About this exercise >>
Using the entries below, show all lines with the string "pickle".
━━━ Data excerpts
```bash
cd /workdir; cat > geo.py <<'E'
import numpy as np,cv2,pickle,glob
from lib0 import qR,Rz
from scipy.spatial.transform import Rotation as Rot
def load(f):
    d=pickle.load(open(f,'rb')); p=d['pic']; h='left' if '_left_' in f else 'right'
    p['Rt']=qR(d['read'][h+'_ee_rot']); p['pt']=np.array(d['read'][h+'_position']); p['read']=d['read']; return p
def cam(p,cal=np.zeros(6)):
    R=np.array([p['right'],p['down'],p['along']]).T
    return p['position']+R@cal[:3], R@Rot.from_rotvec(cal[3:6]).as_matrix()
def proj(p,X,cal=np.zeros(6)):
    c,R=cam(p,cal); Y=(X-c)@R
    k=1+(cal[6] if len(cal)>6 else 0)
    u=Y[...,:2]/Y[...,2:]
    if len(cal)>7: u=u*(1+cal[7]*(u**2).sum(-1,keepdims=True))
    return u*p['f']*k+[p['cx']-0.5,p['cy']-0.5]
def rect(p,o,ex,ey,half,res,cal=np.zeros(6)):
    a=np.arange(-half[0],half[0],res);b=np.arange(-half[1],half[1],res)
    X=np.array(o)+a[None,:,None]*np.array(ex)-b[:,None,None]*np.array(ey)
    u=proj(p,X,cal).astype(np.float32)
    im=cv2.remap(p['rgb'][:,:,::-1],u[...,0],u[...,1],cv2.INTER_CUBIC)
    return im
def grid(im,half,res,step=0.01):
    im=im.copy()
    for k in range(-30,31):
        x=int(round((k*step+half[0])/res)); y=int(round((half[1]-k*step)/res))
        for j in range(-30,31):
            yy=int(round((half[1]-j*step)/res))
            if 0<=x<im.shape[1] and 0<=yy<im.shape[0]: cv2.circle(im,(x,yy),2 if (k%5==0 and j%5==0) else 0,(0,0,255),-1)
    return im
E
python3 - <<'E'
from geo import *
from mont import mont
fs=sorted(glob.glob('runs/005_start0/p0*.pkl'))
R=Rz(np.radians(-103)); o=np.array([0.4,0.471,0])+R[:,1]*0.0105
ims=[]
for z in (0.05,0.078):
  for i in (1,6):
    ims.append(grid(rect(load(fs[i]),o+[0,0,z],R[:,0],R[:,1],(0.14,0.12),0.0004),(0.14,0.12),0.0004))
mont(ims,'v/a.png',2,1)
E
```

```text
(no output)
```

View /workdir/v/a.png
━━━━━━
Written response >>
import numpy as np,cv2,pickle,glob
    d=pickle.load(open(f,'rb')); p=d['pic']; h='left' if '_left_' in f else 'right'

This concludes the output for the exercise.